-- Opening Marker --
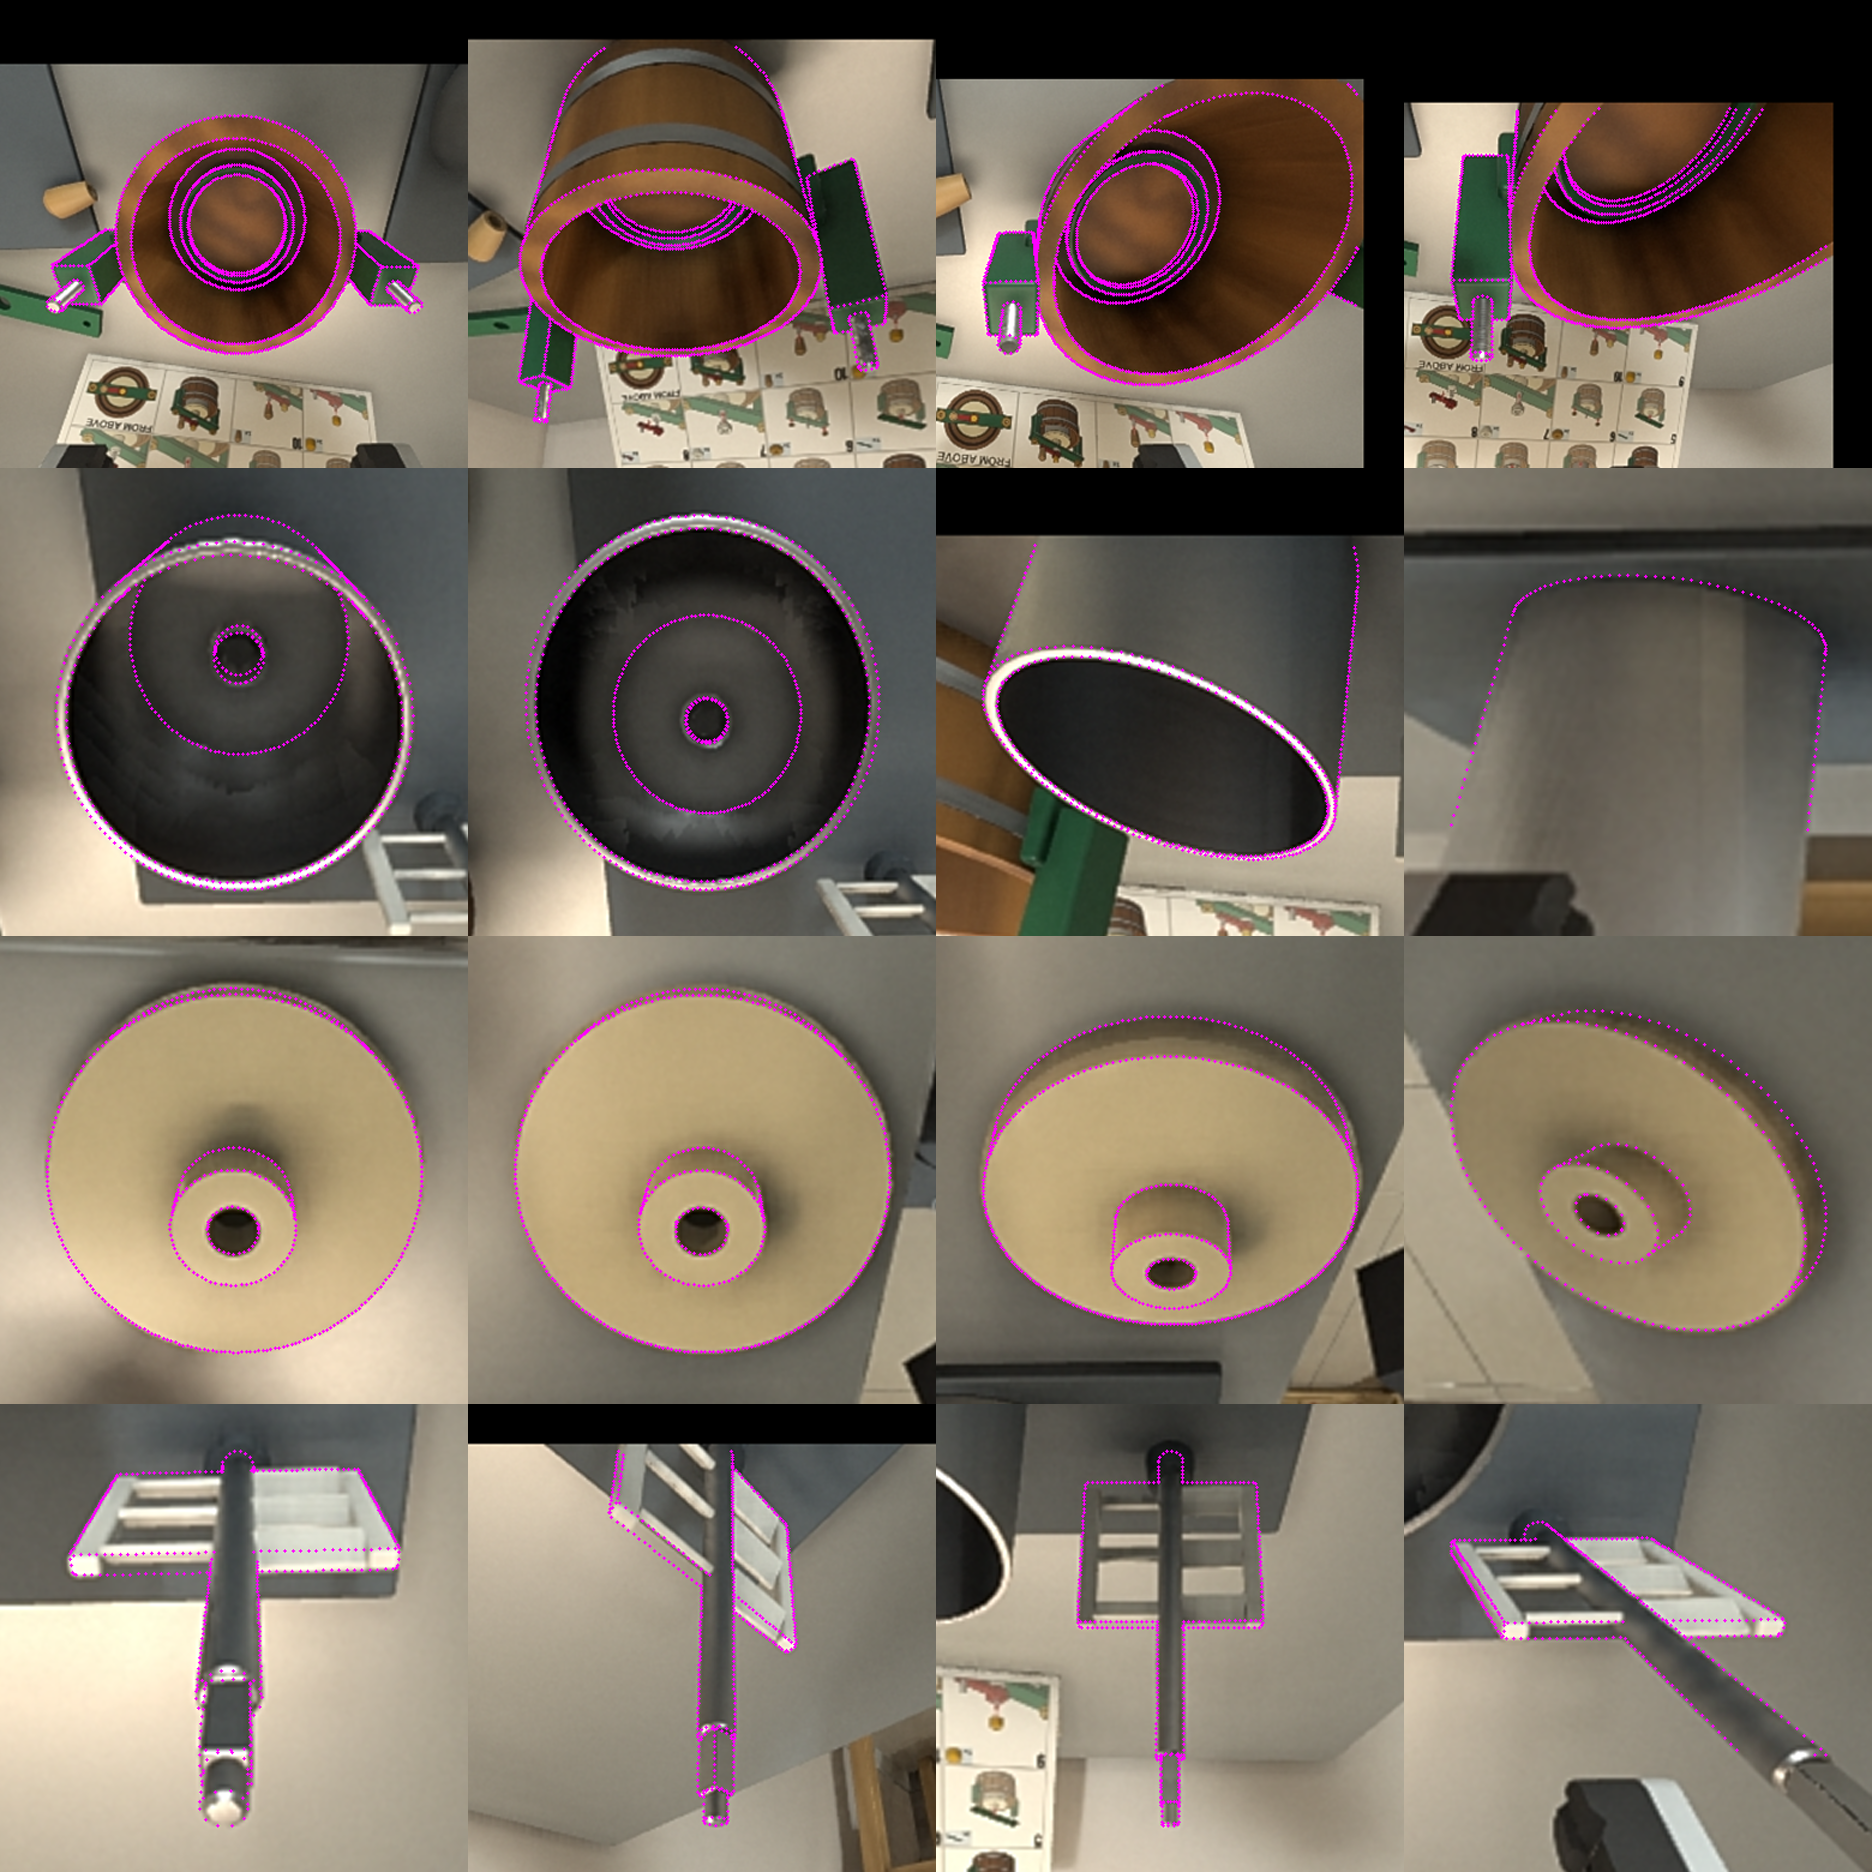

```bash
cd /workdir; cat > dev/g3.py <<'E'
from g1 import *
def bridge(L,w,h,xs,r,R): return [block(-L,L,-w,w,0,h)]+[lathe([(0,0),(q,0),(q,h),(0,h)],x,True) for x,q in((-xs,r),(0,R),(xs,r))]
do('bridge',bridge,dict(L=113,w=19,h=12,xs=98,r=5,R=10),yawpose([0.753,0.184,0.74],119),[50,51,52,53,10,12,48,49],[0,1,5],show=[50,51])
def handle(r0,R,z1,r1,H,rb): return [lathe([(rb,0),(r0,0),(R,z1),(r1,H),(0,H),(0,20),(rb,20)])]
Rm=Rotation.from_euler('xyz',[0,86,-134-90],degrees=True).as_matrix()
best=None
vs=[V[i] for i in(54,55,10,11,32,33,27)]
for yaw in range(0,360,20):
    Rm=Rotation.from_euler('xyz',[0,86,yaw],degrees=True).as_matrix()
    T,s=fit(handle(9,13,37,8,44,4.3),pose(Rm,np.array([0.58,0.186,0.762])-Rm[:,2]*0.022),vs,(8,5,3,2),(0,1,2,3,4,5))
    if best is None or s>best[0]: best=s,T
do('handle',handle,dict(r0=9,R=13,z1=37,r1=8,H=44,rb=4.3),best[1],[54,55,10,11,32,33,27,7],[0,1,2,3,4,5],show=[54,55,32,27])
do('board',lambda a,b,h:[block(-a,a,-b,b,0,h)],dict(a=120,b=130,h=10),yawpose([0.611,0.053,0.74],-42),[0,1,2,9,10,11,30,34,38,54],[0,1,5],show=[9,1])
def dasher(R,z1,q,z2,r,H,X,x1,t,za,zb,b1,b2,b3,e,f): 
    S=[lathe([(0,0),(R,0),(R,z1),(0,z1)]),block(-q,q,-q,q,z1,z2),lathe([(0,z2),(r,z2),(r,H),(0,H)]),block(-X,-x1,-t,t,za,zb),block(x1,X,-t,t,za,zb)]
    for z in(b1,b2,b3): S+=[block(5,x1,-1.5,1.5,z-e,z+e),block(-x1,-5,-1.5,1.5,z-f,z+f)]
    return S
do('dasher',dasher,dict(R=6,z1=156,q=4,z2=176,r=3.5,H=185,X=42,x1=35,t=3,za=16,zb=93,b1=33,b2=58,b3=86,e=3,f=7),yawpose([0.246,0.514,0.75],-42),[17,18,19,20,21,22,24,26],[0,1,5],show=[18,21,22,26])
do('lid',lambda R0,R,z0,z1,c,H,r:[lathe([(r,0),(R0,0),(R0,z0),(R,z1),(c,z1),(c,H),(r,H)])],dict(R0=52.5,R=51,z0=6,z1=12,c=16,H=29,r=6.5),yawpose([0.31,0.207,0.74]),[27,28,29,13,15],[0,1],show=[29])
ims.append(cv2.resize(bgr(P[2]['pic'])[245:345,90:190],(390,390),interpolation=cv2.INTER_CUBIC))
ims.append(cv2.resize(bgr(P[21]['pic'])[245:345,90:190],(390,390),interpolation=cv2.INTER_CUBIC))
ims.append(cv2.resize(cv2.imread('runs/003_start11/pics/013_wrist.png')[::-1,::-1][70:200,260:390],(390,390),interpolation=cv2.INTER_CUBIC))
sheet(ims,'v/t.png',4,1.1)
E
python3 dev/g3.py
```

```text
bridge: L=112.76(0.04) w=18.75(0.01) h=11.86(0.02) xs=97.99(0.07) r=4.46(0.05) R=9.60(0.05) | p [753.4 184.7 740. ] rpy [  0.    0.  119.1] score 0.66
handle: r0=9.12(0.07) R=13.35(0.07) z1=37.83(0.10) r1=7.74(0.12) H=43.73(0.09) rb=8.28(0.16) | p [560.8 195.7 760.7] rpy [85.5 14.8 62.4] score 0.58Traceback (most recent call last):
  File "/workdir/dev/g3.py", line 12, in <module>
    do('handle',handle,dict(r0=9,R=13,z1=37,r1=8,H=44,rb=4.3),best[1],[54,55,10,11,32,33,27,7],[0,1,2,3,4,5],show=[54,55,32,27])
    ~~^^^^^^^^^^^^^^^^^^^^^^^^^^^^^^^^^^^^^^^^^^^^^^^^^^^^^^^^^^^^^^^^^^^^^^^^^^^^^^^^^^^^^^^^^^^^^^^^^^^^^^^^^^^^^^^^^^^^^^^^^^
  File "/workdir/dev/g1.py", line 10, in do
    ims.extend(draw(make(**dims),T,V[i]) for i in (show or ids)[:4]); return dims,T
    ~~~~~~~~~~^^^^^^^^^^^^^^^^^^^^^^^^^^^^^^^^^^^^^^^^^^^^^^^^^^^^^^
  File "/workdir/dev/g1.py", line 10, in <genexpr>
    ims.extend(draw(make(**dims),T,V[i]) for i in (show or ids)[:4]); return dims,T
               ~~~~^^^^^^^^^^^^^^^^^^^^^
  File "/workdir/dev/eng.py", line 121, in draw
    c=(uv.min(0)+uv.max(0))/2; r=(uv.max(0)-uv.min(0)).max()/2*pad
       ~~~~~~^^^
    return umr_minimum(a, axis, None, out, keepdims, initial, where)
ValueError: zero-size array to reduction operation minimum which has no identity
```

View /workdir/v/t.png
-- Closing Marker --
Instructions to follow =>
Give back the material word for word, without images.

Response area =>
```bash
cd /workdir; cat > dev/g3.py <<'E'
from g1 import *
def bridge(L,w,h,xs,r,R): return [block(-L,L,-w,w,0,h)]+[lathe([(0,0),(q,0),(q,h),(0,h)],x,True) for x,q in((-xs,r),(0,R),(xs,r))]
do('bridge',bridge,dict(L=113,w=19,h=12,xs=98,r=5,R=10),yawpose([0.753,0.184,0.74],119),[50,51,52,53,10,12,48,49],[0,1,5],show=[50,51])
def handle(r0,R,z1,r1,H,rb): return [lathe([(rb,0),(r0,0),(R,z1),(r1,H),(0,H),(0,20),(rb,20)])]
Rm=Rotation.from_euler('xyz',[0,86,-134-90],degrees=True).as_matrix()
best=None
vs=[V[i] for i in(54,55,10,11,32,33,27)]
for yaw in range(0,360,20):
    Rm=Rotation.from_euler('xyz',[0,86,yaw],degrees=True).as_matrix()
    T,s=fit(handle(9,13,37,8,44,4.3),pose(Rm,np.array([0.58,0.186,0.762])-Rm[:,2]*0.022),vs,(8,5,3,2),(0,1,2,3,4,5))
    if best is None or s>best[0]: best=s,T
do('handle',handle,dict(r0=9,R=13,z1=37,r1=8,H=44,rb=4.3),best[1],[54,55,10,11,32,33,27,7],[0,1,2,3,4,5],show=[54,55,32,27])
do('board',lambda a,b,h:[block(-a,a,-b,b,0,h)],dict(a=120,b=130,h=10),yawpose([0.611,0.053,0.74],-42),[0,1,2,9,10,11,30,34,38,54],[0,1,5],show=[9,1])
def dasher(R,z1,q,z2,r,H,X,x1,t,za,zb,b1,b2,b3,e,f): 
    S=[lathe([(0,0),(R,0),(R,z1),(0,z1)]),block(-q,q,-q,q,z1,z2),lathe([(0,z2),(r,z2),(r,H),(0,H)]),block(-X,-x1,-t,t,za,zb),block(x1,X,-t,t,za,zb)]
    for z in(b1,b2,b3): S+=[block(5,x1,-1.5,1.5,z-e,z+e),block(-x1,-5,-1.5,1.5,z-f,z+f)]
    return S
do('dasher',dasher,dict(R=6,z1=156,q=4,z2=176,r=3.5,H=185,X=42,x1=35,t=3,za=16,zb=93,b1=33,b2=58,b3=86,e=3,f=7),yawpose([0.246,0.514,0.75],-42),[17,18,19,20,21,22,24,26],[0,1,5],show=[18,21,22,26])
do('lid',lambda R0,R,z0,z1,c,H,r:[lathe([(r,0),(R0,0),(R0,z0),(R,z1),(c,z1),(c,H),(r,H)])],dict(R0=52.5,R=51,z0=6,z1=12,c=16,H=29,r=6.5),yawpose([0.31,0.207,0.74]),[27,28,29,13,15],[0,1],show=[29])
ims.append(cv2.resize(bgr(P[2]['pic'])[245:345,90:190],(390,390),interpolation=cv2.INTER_CUBIC))
ims.append(cv2.resize(bgr(P[21]['pic'])[245:345,90:190],(390,390),interpolation=cv2.INTER_CUBIC))
ims.append(cv2.resize(cv2.imread('runs/003_start11/pics/013_wrist.png')[::-1,::-1][70:200,260:390],(390,390),interpolation=cv2.INTER_CUBIC))
sheet(ims,'v/t.png',4,1.1)
E
python3 dev/g3.py
```

```text
bridge: L=112.76(0.04) w=18.75(0.01) h=11.86(0.02) xs=97.99(0.07) r=4.46(0.05) R=9.60(0.05) | p [753.4 184.7 740. ] rpy [  0.    0.  119.1] score 0.66
handle: r0=9.12(0.07) R=13.35(0.07) z1=37.83(0.10) r1=7.74(0.12) H=43.73(0.09) rb=8.28(0.16) | p [560.8 195.7 760.7] rpy [85.5 14.8 62.4] score 0.58Traceback (most recent call last):
  File "/workdir/dev/g3.py", line 12, in <module>
    do('handle',handle,dict(r0=9,R=13,z1=37,r1=8,H=44,rb=4.3),best[1],[54,55,10,11,32,33,27,7],[0,1,2,3,4,5],show=[54,55,32,27])
    ~~^^^^^^^^^^^^^^^^^^^^^^^^^^^^^^^^^^^^^^^^^^^^^^^^^^^^^^^^^^^^^^^^^^^^^^^^^^^^^^^^^^^^^^^^^^^^^^^^^^^^^^^^^^^^^^^^^^^^^^^^^^
  File "/workdir/dev/g1.py", line 10, in do
    ims.extend(draw(make(**dims),T,V[i]) for i in (show or ids)[:4]); return dims,T
    ~~~~~~~~~~^^^^^^^^^^^^^^^^^^^^^^^^^^^^^^^^^^^^^^^^^^^^^^^^^^^^^^
  File "/workdir/dev/g1.py", line 10, in <genexpr>
    ims.extend(draw(make(**dims),T,V[i]) for i in (show or ids)[:4]); return dims,T
               ~~~~^^^^^^^^^^^^^^^^^^^^^
  File "/workdir/dev/eng.py", line 121, in draw
    c=(uv.min(0)+uv.max(0))/2; r=(uv.max(0)-uv.min(0)).max()/2*pad
       ~~~~~~^^^
    return umr_minimum(a, axis, None, out, keepdims, initial, where)
ValueError: zero-size array to reduction operation minimum which has no identity
```

View /workdir/v/t.png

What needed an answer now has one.